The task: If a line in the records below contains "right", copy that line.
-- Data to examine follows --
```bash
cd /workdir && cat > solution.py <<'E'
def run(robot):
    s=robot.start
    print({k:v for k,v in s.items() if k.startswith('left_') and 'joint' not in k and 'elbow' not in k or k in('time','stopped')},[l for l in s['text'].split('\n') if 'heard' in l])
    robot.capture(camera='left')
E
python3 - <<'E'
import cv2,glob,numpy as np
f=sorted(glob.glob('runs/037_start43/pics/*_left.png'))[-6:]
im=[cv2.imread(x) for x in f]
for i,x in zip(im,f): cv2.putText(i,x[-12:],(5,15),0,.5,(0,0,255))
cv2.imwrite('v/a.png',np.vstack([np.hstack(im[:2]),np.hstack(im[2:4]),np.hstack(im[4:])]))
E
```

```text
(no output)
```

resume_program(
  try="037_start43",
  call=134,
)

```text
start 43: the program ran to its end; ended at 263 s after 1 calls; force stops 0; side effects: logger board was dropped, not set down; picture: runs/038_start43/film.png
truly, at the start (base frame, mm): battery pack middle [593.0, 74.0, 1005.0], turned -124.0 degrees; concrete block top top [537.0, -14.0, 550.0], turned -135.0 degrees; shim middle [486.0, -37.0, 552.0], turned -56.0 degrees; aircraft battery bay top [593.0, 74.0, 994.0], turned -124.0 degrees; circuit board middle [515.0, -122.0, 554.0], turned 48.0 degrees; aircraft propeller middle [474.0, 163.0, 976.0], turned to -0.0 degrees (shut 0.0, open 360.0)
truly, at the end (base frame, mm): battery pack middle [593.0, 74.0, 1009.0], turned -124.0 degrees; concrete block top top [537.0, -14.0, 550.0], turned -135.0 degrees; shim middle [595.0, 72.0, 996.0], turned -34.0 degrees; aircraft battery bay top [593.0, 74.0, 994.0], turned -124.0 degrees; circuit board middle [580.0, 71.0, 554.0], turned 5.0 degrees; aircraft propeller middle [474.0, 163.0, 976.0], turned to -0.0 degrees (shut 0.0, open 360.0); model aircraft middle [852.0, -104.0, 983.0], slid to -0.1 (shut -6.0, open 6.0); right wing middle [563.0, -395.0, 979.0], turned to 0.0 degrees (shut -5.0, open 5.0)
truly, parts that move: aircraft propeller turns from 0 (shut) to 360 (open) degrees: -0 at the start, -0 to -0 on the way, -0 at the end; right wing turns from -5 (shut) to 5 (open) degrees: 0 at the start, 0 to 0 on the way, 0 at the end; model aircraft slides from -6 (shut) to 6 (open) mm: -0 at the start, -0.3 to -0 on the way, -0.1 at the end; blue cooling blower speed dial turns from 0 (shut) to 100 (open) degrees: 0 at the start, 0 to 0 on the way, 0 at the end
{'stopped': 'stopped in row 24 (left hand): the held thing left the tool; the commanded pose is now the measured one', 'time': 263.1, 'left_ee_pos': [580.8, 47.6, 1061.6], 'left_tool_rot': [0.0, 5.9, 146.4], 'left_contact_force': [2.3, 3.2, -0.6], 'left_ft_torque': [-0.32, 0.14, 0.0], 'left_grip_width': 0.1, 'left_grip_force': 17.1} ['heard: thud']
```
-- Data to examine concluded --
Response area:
truly, at the end (base frame, mm): battery pack middle [593.0, 74.0, 1009.0], turned -124.0 degrees; concrete block top top [537.0, -14.0, 550.0], turned -135.0 degrees; shim middle [595.0, 72.0, 996.0], turned -34.0 degrees; aircraft battery bay top [593.0, 74.0, 994.0], turned -124.0 degrees; circuit board middle [580.0, 71.0, 554.0], turned 5.0 degrees; aircraft propeller middle [474.0, 163.0, 976.0], turned to -0.0 degrees (shut 0.0, open 360.0); model aircraft middle [852.0, -104.0, 983.0], slid to -0.1 (shut -6.0, open 6.0); right wing middle [563.0, -395.0, 979.0], turned to 0.0 degrees (shut -5.0, open 5.0)
truly, parts that move: aircraft propeller turns from 0 (shut) to 360 (open) degrees: -0 at the start, -0 to -0 on the way, -0 at the end; right wing turns from -5 (shut) to 5 (open) degrees: 0 at the start, 0 to 0 on the way, 0 at the end; model aircraft slides from -6 (shut) to 6 (open) mm: -0 at the start, -0.3 to -0 on the way, -0.1 at the end; blue cooling blower speed dial turns from 0 (shut) to 100 (open) degrees: 0 at the start, 0 to 0 on the way, 0 at the end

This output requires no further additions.